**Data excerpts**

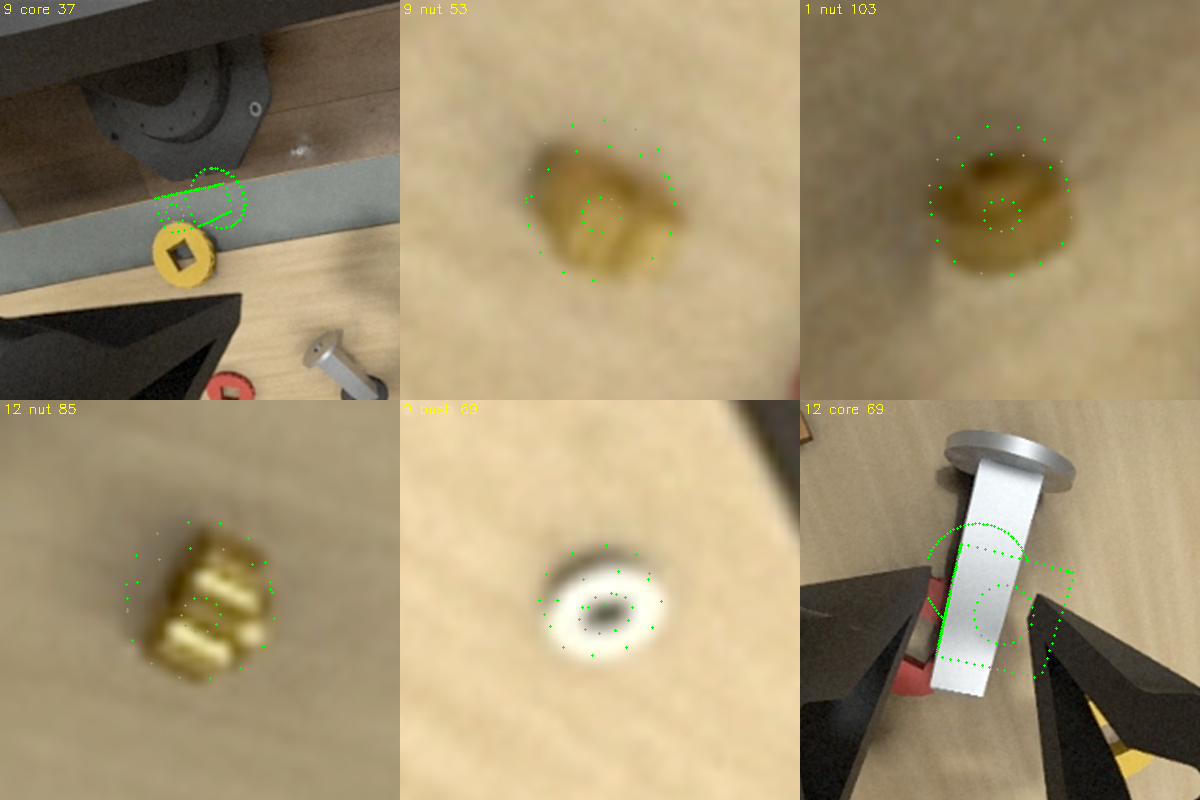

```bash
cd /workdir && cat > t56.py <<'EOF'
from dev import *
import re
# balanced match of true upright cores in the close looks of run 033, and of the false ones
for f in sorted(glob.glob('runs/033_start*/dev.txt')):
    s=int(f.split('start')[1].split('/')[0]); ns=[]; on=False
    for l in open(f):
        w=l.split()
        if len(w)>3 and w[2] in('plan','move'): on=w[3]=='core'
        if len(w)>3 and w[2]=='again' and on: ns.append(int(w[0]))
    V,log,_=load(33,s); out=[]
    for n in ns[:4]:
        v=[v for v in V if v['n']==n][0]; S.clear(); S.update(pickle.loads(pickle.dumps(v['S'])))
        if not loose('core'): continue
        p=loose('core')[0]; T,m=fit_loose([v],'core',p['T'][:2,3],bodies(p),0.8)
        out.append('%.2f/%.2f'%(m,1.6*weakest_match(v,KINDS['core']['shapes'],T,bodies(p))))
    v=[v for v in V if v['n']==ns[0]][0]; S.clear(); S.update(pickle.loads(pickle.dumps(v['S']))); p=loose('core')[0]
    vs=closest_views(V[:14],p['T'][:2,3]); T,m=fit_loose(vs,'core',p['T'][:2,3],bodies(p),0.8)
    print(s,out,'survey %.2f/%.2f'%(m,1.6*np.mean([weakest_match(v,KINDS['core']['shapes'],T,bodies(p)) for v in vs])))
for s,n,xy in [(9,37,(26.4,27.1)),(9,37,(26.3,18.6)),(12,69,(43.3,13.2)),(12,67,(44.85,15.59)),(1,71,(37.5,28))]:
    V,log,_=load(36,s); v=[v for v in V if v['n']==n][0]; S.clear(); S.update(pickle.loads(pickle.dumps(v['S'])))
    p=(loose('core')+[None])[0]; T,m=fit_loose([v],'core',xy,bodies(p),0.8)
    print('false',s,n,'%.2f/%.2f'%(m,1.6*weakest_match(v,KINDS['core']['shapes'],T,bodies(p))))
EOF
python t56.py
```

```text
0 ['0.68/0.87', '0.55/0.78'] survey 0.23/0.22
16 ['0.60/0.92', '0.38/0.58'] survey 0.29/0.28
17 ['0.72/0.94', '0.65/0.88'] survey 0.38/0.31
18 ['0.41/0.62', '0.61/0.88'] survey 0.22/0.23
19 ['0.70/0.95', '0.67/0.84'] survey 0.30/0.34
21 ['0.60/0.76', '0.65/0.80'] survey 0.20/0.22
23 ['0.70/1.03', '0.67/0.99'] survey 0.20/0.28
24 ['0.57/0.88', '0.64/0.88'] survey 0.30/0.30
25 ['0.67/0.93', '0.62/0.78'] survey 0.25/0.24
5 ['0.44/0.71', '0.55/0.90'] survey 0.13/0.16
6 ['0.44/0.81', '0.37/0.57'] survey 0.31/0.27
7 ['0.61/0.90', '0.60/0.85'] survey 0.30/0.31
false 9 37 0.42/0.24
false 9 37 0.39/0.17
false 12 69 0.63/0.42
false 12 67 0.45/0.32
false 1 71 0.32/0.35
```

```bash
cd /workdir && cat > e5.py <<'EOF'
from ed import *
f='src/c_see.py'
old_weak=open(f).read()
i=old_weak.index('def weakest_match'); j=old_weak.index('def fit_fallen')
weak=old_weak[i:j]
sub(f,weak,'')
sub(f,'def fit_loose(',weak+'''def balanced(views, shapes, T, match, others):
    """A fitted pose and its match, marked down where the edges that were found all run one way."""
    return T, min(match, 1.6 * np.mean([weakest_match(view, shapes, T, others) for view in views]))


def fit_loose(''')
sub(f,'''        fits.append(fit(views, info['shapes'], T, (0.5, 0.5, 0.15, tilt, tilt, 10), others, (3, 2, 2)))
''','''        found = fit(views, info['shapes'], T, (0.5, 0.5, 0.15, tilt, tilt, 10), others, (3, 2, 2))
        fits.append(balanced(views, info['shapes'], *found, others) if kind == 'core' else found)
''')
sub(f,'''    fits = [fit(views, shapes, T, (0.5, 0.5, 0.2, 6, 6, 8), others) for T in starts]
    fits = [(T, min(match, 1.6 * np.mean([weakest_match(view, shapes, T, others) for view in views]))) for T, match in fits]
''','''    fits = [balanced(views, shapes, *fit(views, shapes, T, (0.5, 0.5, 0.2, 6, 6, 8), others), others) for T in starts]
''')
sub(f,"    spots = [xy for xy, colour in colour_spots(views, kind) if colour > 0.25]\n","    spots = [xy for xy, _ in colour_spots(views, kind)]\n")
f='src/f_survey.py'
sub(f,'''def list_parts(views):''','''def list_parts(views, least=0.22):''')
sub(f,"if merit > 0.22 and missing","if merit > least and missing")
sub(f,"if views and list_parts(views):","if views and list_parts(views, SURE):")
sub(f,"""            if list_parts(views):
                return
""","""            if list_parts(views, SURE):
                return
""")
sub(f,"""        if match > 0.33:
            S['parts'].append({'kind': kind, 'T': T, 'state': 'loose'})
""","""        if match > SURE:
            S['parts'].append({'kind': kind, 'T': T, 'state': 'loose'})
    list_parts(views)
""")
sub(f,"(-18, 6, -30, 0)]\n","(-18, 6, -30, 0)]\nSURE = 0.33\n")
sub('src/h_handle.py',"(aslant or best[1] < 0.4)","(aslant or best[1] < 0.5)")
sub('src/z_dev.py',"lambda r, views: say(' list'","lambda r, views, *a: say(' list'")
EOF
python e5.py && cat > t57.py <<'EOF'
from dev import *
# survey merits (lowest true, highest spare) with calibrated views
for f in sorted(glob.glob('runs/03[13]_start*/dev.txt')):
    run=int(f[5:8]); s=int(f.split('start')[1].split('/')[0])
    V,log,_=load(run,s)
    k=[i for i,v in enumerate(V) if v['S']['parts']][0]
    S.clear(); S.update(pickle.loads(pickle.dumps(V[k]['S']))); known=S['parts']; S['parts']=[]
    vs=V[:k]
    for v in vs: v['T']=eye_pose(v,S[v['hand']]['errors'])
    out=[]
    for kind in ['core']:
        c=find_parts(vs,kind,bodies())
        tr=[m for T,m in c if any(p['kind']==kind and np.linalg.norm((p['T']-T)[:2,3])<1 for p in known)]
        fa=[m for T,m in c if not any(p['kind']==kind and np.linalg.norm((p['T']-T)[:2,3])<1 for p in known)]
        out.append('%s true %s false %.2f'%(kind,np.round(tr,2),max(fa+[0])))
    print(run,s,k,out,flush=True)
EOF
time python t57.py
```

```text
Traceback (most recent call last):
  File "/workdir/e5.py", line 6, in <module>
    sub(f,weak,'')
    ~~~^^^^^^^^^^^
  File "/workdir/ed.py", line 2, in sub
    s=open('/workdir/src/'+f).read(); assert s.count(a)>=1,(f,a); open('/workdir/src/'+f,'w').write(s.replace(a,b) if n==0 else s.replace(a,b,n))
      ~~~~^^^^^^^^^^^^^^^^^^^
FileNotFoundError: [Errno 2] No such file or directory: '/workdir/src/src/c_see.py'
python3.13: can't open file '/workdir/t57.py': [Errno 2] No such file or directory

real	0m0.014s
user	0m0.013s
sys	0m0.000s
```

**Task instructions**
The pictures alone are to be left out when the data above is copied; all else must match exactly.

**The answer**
```bash
cd /workdir && cat > t56.py <<'EOF'
from dev import *
import re
# balanced match of true upright cores in the close looks of run 033, and of the false ones
for f in sorted(glob.glob('runs/033_start*/dev.txt')):
    s=int(f.split('start')[1].split('/')[0]); ns=[]; on=False
    for l in open(f):
        w=l.split()
        if len(w)>3 and w[2] in('plan','move'): on=w[3]=='core'
        if len(w)>3 and w[2]=='again' and on: ns.append(int(w[0]))
    V,log,_=load(33,s); out=[]
    for n in ns[:4]:
        v=[v for v in V if v['n']==n][0]; S.clear(); S.update(pickle.loads(pickle.dumps(v['S'])))
        if not loose('core'): continue
        p=loose('core')[0]; T,m=fit_loose([v],'core',p['T'][:2,3],bodies(p),0.8)
        out.append('%.2f/%.2f'%(m,1.6*weakest_match(v,KINDS['core']['shapes'],T,bodies(p))))
    v=[v for v in V if v['n']==ns[0]][0]; S.clear(); S.update(pickle.loads(pickle.dumps(v['S']))); p=loose('core')[0]
    vs=closest_views(V[:14],p['T'][:2,3]); T,m=fit_loose(vs,'core',p['T'][:2,3],bodies(p),0.8)
    print(s,out,'survey %.2f/%.2f'%(m,1.6*np.mean([weakest_match(v,KINDS['core']['shapes'],T,bodies(p)) for v in vs])))
for s,n,xy in [(9,37,(26.4,27.1)),(9,37,(26.3,18.6)),(12,69,(43.3,13.2)),(12,67,(44.85,15.59)),(1,71,(37.5,28))]:
    V,log,_=load(36,s); v=[v for v in V if v['n']==n][0]; S.clear(); S.update(pickle.loads(pickle.dumps(v['S'])))
    p=(loose('core')+[None])[0]; T,m=fit_loose([v],'core',xy,bodies(p),0.8)
    print('false',s,n,'%.2f/%.2f'%(m,1.6*weakest_match(v,KINDS['core']['shapes'],T,bodies(p))))
EOF
python t56.py
```

```text
0 ['0.68/0.87', '0.55/0.78'] survey 0.23/0.22
16 ['0.60/0.92', '0.38/0.58'] survey 0.29/0.28
17 ['0.72/0.94', '0.65/0.88'] survey 0.38/0.31
18 ['0.41/0.62', '0.61/0.88'] survey 0.22/0.23
19 ['0.70/0.95', '0.67/0.84'] survey 0.30/0.34
21 ['0.60/0.76', '0.65/0.80'] survey 0.20/0.22
23 ['0.70/1.03', '0.67/0.99'] survey 0.20/0.28
24 ['0.57/0.88', '0.64/0.88'] survey 0.30/0.30
25 ['0.67/0.93', '0.62/0.78'] survey 0.25/0.24
5 ['0.44/0.71', '0.55/0.90'] survey 0.13/0.16
6 ['0.44/0.81', '0.37/0.57'] survey 0.31/0.27
7 ['0.61/0.90', '0.60/0.85'] survey 0.30/0.31
false 9 37 0.42/0.24
false 9 37 0.39/0.17
false 12 69 0.63/0.42
false 12 67 0.45/0.32
false 1 71 0.32/0.35
```

```bash
cd /workdir && cat > e5.py <<'EOF'
from ed import *
f='src/c_see.py'
old_weak=open(f).read()
i=old_weak.index('def weakest_match'); j=old_weak.index('def fit_fallen')
weak=old_weak[i:j]
sub(f,weak,'')
sub(f,'def fit_loose(',weak+'''def balanced(views, shapes, T, match, others):
    """A fitted pose and its match, marked down where the edges that were found all run one way."""
    return T, min(match, 1.6 * np.mean([weakest_match(view, shapes, T, others) for view in views]))


def fit_loose(''')
sub(f,'''        fits.append(fit(views, info['shapes'], T, (0.5, 0.5, 0.15, tilt, tilt, 10), others, (3, 2, 2)))
''','''        found = fit(views, info['shapes'], T, (0.5, 0.5, 0.15, tilt, tilt, 10), others, (3, 2, 2))
        fits.append(balanced(views, info['shapes'], *found, others) if kind == 'core' else found)
''')
sub(f,'''    fits = [fit(views, shapes, T, (0.5, 0.5, 0.2, 6, 6, 8), others) for T in starts]
    fits = [(T, min(match, 1.6 * np.mean([weakest_match(view, shapes, T, others) for view in views]))) for T, match in fits]
''','''    fits = [balanced(views, shapes, *fit(views, shapes, T, (0.5, 0.5, 0.2, 6, 6, 8), others), others) for T in starts]
''')
sub(f,"    spots = [xy for xy, colour in colour_spots(views, kind) if colour > 0.25]\n","    spots = [xy for xy, _ in colour_spots(views, kind)]\n")
f='src/f_survey.py'
sub(f,'''def list_parts(views):''','''def list_parts(views, least=0.22):''')
sub(f,"if merit > 0.22 and missing","if merit > least and missing")
sub(f,"if views and list_parts(views):","if views and list_parts(views, SURE):")
sub(f,"""            if list_parts(views):
                return
""","""            if list_parts(views, SURE):
                return
""")
sub(f,"""        if match > 0.33:
            S['parts'].append({'kind': kind, 'T': T, 'state': 'loose'})
""","""        if match > SURE:
            S['parts'].append({'kind': kind, 'T': T, 'state': 'loose'})
    list_parts(views)
""")
sub(f,"(-18, 6, -30, 0)]\n","(-18, 6, -30, 0)]\nSURE = 0.33\n")
sub('src/h_handle.py',"(aslant or best[1] < 0.4)","(aslant or best[1] < 0.5)")
sub('src/z_dev.py',"lambda r, views: say(' list'","lambda r, views, *a: say(' list'")
EOF
python e5.py && cat > t57.py <<'EOF'
from dev import *
# survey merits (lowest true, highest spare) with calibrated views
for f in sorted(glob.glob('runs/03[13]_start*/dev.txt')):
    run=int(f[5:8]); s=int(f.split('start')[1].split('/')[0])
    V,log,_=load(run,s)
    k=[i for i,v in enumerate(V) if v['S']['parts']][0]
    S.clear(); S.update(pickle.loads(pickle.dumps(V[k]['S']))); known=S['parts']; S['parts']=[]
    vs=V[:k]
    for v in vs: v['T']=eye_pose(v,S[v['hand']]['errors'])
    out=[]
    for kind in ['core']:
        c=find_parts(vs,kind,bodies())
        tr=[m for T,m in c if any(p['kind']==kind and np.linalg.norm((p['T']-T)[:2,3])<1 for p in known)]
        fa=[m for T,m in c if not any(p['kind']==kind and np.linalg.norm((p['T']-T)[:2,3])<1 for p in known)]
        out.append('%s true %s false %.2f'%(kind,np.round(tr,2),max(fa+[0])))
    print(run,s,k,out,flush=True)
EOF
time python t57.py
```

```text
Traceback (most recent call last):
  File "/workdir/e5.py", line 6, in <module>
    sub(f,weak,'')
    ~~~^^^^^^^^^^^
  File "/workdir/ed.py", line 2, in sub
    s=open('/workdir/src/'+f).read(); assert s.count(a)>=1,(f,a); open('/workdir/src/'+f,'w').write(s.replace(a,b) if n==0 else s.replace(a,b,n))
      ~~~~^^^^^^^^^^^^^^^^^^^
FileNotFoundError: [Errno 2] No such file or directory: '/workdir/src/src/c_see.py'
python3.13: can't open file '/workdir/t57.py': [Errno 2] No such file or directory

real	0m0.014s
user	0m0.013s
sys	0m0.000s
```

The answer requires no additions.